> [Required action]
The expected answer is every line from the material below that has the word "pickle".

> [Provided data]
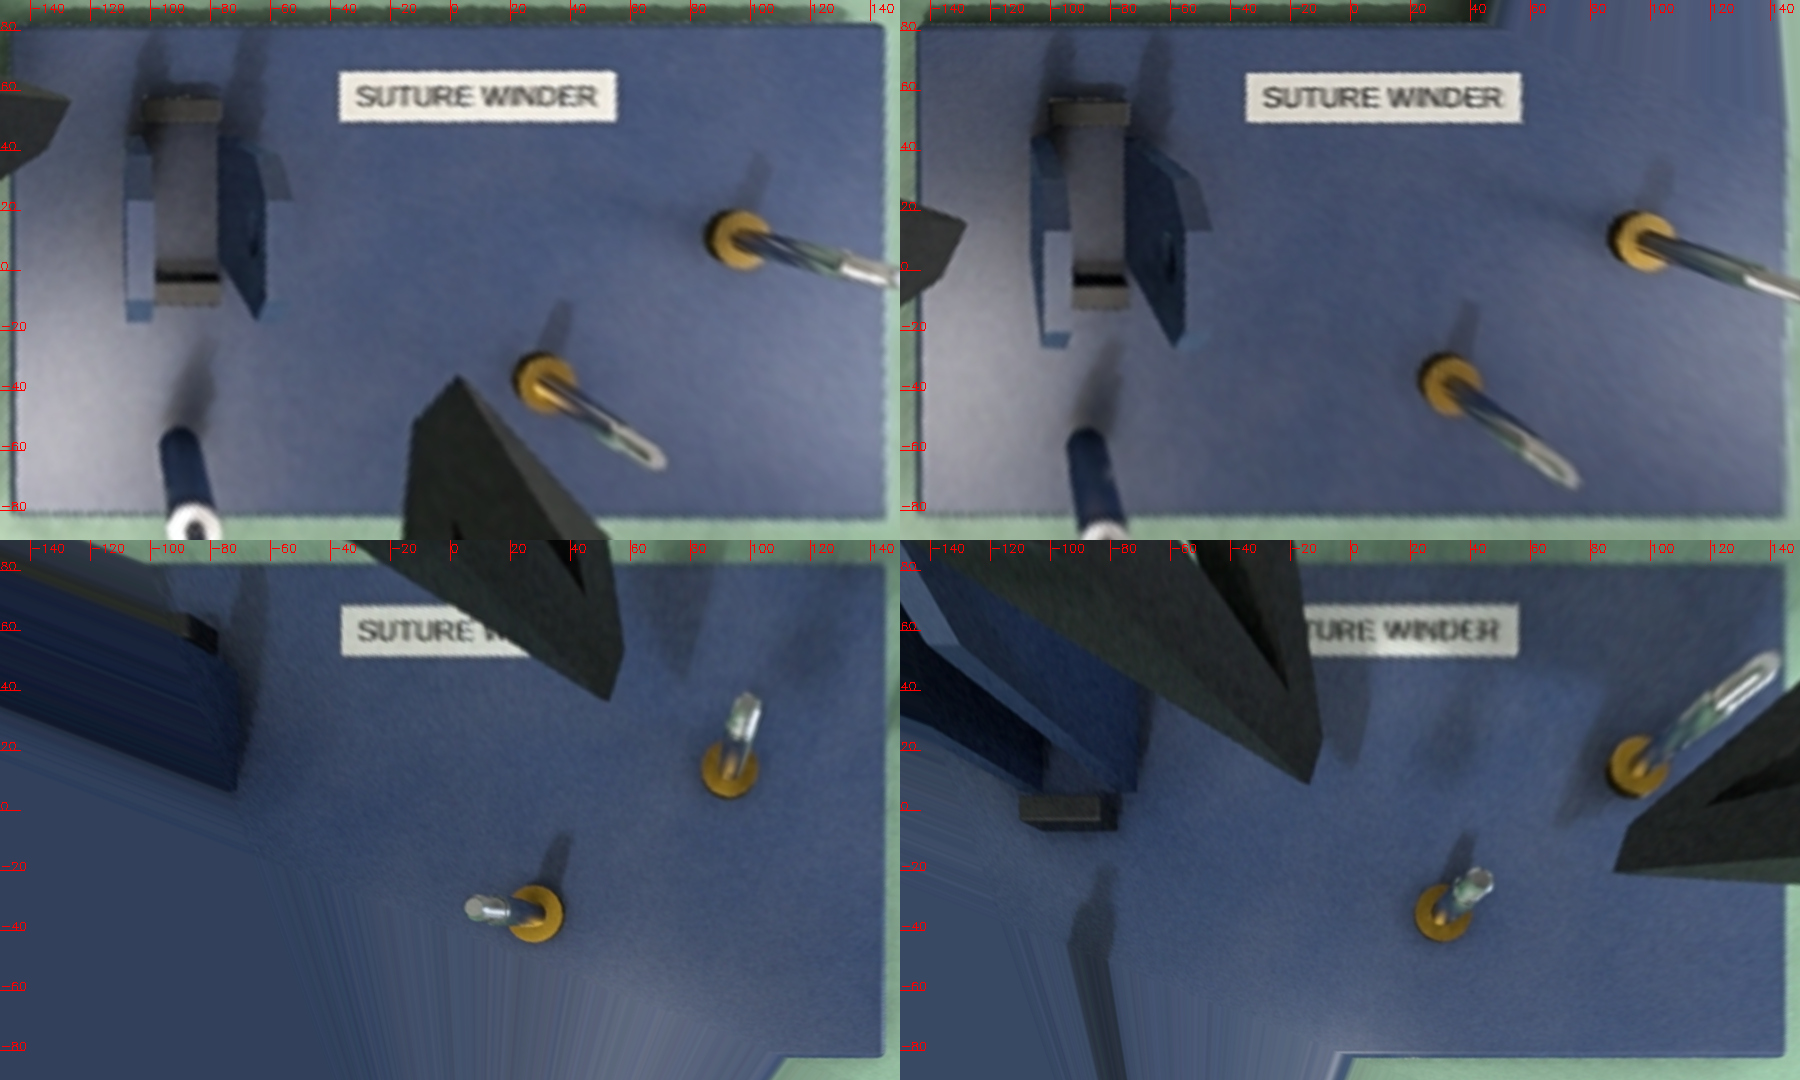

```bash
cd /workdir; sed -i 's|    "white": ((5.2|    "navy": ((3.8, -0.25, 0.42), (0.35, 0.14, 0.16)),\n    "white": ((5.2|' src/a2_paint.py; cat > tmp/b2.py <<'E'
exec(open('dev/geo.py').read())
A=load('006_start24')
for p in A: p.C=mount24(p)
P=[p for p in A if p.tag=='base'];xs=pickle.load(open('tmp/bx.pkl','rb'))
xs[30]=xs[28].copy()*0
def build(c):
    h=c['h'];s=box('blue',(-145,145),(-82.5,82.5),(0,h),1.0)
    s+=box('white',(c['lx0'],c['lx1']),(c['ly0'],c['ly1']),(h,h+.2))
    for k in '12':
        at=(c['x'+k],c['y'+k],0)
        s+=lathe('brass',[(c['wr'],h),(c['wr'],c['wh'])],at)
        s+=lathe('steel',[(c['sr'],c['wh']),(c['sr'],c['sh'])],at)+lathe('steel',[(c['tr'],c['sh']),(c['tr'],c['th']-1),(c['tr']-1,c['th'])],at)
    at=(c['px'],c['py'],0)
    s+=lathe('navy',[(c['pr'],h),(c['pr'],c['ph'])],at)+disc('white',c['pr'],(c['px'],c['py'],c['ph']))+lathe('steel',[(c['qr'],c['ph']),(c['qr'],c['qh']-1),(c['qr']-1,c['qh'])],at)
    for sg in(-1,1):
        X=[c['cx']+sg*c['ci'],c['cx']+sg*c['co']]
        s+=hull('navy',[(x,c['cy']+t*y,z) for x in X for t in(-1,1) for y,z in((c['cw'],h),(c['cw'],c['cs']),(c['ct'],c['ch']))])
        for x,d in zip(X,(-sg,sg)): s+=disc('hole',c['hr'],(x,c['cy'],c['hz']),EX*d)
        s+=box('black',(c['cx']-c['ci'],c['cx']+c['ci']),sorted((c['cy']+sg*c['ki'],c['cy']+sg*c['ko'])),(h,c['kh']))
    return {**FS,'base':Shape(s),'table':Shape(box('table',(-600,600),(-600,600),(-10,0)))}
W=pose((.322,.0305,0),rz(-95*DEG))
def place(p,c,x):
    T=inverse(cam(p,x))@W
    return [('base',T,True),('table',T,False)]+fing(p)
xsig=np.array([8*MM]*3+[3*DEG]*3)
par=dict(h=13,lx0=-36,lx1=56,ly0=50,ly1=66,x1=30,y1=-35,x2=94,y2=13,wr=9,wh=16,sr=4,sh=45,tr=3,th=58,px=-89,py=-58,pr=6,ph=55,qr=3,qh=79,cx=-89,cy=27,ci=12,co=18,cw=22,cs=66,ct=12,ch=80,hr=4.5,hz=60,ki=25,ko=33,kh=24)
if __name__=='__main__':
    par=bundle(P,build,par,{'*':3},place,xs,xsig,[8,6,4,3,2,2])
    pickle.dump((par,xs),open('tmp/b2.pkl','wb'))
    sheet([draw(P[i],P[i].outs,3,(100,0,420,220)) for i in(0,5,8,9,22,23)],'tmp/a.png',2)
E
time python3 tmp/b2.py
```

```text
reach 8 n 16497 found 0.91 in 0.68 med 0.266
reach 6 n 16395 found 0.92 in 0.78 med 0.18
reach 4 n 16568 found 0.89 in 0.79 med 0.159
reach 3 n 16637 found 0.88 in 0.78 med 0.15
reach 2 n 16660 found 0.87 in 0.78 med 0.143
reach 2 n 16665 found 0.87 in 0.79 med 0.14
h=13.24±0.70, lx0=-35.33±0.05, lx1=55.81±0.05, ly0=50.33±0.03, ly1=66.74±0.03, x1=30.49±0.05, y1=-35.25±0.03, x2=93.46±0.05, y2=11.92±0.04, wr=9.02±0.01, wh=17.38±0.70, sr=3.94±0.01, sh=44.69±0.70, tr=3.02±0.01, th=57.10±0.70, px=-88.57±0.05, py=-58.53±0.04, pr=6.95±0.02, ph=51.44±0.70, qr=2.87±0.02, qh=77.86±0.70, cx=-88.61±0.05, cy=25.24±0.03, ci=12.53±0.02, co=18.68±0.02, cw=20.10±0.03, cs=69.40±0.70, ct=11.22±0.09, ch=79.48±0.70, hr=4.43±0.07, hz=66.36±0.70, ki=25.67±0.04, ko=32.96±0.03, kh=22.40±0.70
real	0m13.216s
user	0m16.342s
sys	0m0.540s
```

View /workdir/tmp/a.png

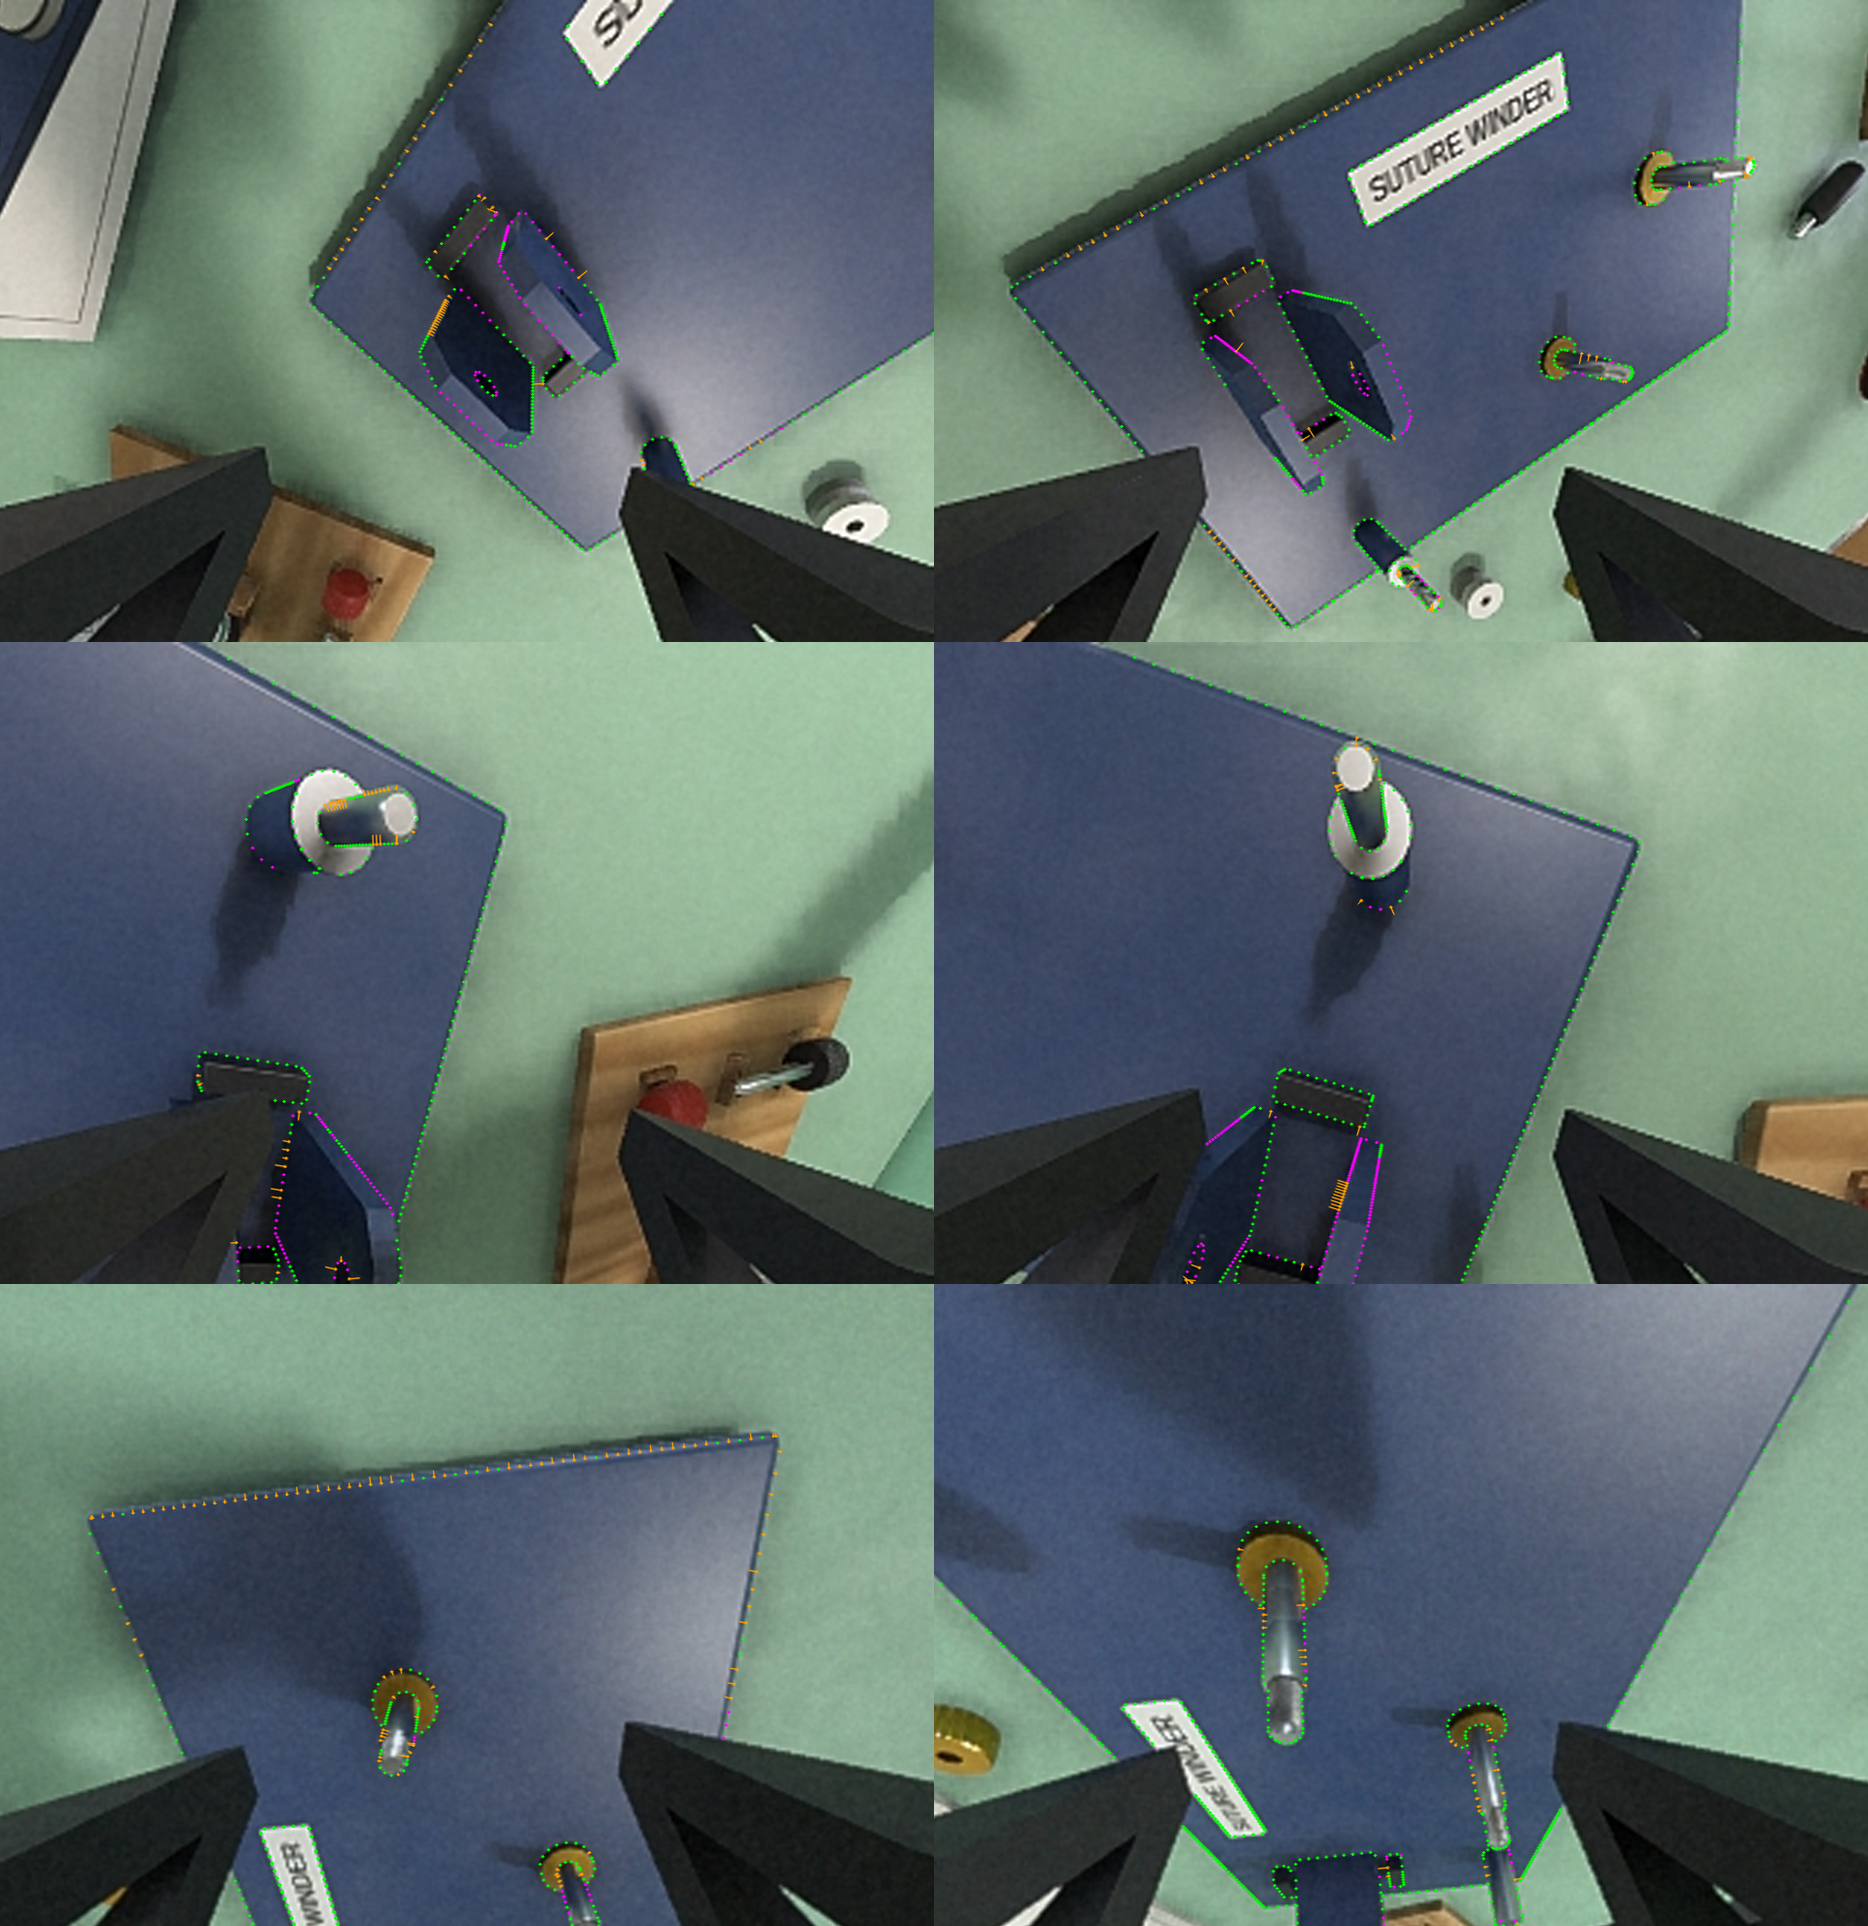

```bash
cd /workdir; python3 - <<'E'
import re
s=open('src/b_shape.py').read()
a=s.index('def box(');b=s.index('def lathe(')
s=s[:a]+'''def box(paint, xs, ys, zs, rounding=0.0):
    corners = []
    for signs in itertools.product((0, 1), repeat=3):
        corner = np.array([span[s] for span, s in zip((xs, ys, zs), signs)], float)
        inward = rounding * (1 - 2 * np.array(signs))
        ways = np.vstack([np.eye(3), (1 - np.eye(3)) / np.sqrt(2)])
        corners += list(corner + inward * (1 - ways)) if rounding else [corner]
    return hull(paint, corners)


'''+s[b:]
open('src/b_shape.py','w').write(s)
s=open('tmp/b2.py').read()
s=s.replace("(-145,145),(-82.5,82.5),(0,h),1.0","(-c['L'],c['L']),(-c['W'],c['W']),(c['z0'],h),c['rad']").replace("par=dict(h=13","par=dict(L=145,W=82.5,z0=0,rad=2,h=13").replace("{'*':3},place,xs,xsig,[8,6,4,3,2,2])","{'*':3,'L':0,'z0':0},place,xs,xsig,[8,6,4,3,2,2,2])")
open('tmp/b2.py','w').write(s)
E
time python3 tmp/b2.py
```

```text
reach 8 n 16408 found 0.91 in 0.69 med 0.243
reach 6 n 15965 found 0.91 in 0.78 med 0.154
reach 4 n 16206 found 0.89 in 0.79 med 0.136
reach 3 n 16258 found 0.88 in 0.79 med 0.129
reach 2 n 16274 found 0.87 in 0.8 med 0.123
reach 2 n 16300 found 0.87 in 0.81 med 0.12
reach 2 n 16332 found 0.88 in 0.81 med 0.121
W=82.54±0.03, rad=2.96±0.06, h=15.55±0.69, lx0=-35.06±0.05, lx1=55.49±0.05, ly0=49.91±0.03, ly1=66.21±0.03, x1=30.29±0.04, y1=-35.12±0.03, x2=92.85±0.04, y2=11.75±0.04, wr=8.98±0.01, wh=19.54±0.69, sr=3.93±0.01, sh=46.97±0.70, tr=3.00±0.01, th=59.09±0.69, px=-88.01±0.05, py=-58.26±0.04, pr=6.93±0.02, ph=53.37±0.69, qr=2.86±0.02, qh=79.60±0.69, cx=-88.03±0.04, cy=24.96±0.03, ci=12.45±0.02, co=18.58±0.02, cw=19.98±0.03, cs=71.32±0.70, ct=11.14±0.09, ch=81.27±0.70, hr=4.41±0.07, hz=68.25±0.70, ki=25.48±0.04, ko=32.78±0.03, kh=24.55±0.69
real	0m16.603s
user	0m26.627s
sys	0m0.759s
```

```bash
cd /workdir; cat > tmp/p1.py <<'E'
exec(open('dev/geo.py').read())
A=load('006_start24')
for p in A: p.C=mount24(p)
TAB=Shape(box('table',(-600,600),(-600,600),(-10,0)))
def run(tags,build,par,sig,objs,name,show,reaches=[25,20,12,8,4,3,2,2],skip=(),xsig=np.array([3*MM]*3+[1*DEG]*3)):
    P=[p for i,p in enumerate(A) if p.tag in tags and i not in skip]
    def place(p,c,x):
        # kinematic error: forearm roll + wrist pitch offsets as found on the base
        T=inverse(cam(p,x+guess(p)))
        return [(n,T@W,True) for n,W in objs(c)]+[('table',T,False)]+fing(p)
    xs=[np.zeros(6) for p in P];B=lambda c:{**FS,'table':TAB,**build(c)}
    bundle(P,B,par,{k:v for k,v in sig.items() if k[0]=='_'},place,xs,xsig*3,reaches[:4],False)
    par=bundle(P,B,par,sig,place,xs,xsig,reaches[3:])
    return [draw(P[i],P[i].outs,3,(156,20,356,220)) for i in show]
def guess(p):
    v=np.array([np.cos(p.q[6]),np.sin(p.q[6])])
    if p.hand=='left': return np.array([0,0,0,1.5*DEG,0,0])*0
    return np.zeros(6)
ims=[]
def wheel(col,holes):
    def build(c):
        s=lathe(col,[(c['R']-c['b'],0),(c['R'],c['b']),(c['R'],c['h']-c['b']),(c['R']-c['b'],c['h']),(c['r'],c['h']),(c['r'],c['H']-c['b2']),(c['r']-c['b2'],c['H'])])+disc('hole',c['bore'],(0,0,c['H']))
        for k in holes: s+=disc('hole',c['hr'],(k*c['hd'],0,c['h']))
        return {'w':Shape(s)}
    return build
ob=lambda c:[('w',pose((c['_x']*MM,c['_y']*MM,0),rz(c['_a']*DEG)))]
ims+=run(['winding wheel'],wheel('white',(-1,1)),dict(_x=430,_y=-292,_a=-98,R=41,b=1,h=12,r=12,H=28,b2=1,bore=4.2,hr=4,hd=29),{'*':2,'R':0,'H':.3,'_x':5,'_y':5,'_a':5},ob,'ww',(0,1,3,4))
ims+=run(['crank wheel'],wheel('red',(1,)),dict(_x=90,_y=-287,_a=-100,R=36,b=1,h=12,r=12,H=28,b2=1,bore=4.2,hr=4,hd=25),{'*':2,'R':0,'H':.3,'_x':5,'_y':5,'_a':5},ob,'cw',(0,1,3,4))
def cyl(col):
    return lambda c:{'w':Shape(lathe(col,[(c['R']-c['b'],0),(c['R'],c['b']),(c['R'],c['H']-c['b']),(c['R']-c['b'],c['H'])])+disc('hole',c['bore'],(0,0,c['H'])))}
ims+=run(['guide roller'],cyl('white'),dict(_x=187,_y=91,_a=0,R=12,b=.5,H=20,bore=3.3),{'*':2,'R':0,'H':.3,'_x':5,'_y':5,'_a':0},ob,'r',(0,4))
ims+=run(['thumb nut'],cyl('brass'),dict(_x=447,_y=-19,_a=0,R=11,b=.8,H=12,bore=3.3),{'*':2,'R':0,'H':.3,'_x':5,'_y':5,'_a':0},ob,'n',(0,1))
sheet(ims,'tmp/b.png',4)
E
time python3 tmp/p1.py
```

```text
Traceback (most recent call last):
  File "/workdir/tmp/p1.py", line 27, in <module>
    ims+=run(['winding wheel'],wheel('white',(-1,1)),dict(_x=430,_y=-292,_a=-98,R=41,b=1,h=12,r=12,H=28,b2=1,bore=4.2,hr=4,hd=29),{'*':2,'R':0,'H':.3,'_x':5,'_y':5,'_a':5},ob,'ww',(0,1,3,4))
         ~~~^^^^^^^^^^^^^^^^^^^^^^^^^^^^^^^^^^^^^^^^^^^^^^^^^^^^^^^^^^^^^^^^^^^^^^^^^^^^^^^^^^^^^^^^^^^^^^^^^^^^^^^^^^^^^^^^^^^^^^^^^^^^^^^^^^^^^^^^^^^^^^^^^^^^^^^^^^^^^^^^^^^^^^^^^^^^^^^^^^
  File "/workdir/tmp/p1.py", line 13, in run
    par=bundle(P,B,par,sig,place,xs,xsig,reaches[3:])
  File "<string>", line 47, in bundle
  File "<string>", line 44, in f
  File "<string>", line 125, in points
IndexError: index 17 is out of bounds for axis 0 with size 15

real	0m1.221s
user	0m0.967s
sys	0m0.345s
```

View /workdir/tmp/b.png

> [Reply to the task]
P=[p for p in A if p.tag=='base'];xs=pickle.load(open('tmp/bx.pkl','rb'))
    pickle.dump((par,xs),open('tmp/b2.pkl','wb'))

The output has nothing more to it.